Joseph V. Lombardi, MD, reported long-term outcomes favoring the continued safety and effectiveness of a composite device (proximal covered stent graft plus distal bare stent) deployed for the endovascular repair of acute, type B aortic dissection (TBAD) complicated by aortic rupture and/or malperfusion.
“STABLE II results place freedom from all-cause mortality at 80.3% at one year, and 68.9% at five years [with the use of the Zenith Dissection Endovascular System]. Further, there were two procedure-related deaths, and the freedom from dissection-related mortality remained 97.1% at one year through five years,” he told VAM 2021 delegates in San Diego via Zoom on Thursday (Aug. 19).
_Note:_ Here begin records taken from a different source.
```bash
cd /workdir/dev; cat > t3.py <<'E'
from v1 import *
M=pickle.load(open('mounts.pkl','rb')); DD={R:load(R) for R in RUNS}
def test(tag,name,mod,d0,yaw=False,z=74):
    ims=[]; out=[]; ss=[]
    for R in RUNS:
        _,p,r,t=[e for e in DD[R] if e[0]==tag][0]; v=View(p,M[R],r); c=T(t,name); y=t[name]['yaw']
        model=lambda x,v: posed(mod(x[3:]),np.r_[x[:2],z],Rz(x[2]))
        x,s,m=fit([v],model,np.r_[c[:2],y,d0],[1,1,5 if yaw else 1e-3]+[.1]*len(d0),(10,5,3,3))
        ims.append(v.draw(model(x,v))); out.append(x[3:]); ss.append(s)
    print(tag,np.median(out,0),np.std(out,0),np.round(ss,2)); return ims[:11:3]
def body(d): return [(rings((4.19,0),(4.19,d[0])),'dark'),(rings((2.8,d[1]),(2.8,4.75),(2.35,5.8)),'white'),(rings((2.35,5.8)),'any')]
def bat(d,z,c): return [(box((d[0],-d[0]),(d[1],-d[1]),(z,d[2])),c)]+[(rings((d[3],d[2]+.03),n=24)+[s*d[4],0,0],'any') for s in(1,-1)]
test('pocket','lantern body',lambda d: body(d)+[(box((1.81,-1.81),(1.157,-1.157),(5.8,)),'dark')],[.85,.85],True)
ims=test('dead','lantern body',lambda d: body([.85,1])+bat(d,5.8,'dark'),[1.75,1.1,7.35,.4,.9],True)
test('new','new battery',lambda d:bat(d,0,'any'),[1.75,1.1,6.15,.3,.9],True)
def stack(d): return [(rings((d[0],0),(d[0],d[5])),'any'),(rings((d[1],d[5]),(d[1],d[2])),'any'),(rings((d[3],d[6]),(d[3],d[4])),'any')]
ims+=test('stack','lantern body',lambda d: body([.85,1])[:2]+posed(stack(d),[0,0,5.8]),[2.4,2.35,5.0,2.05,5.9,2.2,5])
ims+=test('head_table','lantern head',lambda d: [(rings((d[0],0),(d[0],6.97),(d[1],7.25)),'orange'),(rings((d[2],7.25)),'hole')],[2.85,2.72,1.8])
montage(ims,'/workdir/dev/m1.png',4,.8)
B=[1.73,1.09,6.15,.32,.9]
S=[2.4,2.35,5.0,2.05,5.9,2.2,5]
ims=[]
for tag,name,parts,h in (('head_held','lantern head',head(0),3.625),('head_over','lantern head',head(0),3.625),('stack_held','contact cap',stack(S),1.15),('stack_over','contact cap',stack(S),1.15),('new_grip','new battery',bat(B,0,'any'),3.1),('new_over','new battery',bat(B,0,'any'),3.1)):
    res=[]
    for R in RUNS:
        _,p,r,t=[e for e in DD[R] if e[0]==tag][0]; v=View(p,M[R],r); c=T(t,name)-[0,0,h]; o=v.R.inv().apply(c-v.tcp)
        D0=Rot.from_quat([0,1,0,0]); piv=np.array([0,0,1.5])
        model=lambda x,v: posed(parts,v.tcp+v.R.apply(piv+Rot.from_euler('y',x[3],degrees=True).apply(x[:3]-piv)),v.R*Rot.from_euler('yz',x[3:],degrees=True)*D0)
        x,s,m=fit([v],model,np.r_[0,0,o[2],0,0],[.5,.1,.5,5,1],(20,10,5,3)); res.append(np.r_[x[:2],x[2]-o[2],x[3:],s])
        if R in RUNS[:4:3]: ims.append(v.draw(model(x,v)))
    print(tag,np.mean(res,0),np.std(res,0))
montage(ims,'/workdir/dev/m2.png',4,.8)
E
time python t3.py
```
The Zenith Endovascular System includes a proximal covered stent graft to cover the primary entry tear plus a distal bare metal stent, built on a nitinol Z-stent platform, for true lumen support. The bare metal component provides expansible support along the length of the dissected aorta without blocking critical branch vessels to provide a scaffolding to aid adjunctive interventions and facilitate favorable aortic remodeling of the entire dissected aorta.
Outlining the adverse events seen in the study, Lombardi commented that notable adverse events at one year were one instance of aortic rupture, one instance of conversion to open repair and two instances of stroke–there were no instances of paraplegia or paraparesis. “Freedom from secondary intervention was 88.2% in one year, and 70.7% at five years and secondary interventions were used to treat a number of presentations, including distal aortic growth. Aortic growth distal to the stent graft suggests the need for continuous monitoring,” he added.
STABLE II is a prospective, single-arm, multicenter study that enrolled 73 patients between August 2012 and January 2015 at institutions in the United States and Japan. The mean age of patients was 60.7 years with nearly 66% being male with acute TBAD complicated by malperfusion (78.1%), rupture (27.4%). Patients were treated with either a composite device (proximal covered stent-graft + distal bare stent, 79.5%) or the proximal stent-graft alone (no distal bare stent, 20.5%). Dissections were more extensive in patients receiving the composite device (408.9 ± 121.3mm long, with 47.4% of dissections extending into the iliac arteries) compared with those who did not receive the distal bare stent (315.9 ± 100.1 mm long, with 6.7% of dissections extending into the iliac arteries). Five-year follow-up was available for 86.1% of eligible patients.
False lumen thrombosis and the composite device
The researchers also reported that proximal dissection events were reported in seven patients, including four patients with retrograde progression of dissection and three patients with a new tear/type A dissection. Importantly, Lombardi called out the progressive false lumen thrombosis seen within the stent graft region and the dissected stent region. “Complete false lumen thrombosis rate increased (75% of patients at five-year vs. 51.4% post-procedure), with a higher complete thrombosis rate at five years in patients who received the composite device (81%) compared with the rate in patients who did not receive the distal bare stent (57.1%).
“There were no incidences of device fracture or infolding reported and these five-year data suggest a positive influence of composite device use on false lumen thrombosis,” he summarized.
Bare metal stent necessities
To a question posed on how the decision was made to deploy or not deploy the bare metal stent, Lombardi clarified: “We left that up to our investigators to determine the need for additional stenting using the bare metal stent. A lot of the dissections were very focal on the thoracic aorta and some thought that an additional dissection stent was not needed to support normal aorta distally. So, this was a primary reason why dissection stents weren’t deployed, but the fact that we didn’t have dissection stents in a small cohort of patients gave us a nice control group to look at afterwards.
When pressed on recommendations regarding when to use the dissection stent and tips on how far to place it, especially when the dissection was particularly distal, Lombardi explained: “The data is very supportive of the distal aortic remodeling using the dissection stent. And oftentimes, as you saw on the data, secondary interventions are not infrequent, and we’ll have to go back and reintervene for distal aortic growth to remedy ongoing expansion. The use of the dissection stent in that situation for me and for a lot of our colleagues has been very, very helpful in mitigating a continued false lumen flow. So, I am a believer in using it in all settings, as long as I’m putting it across dissected aorta.”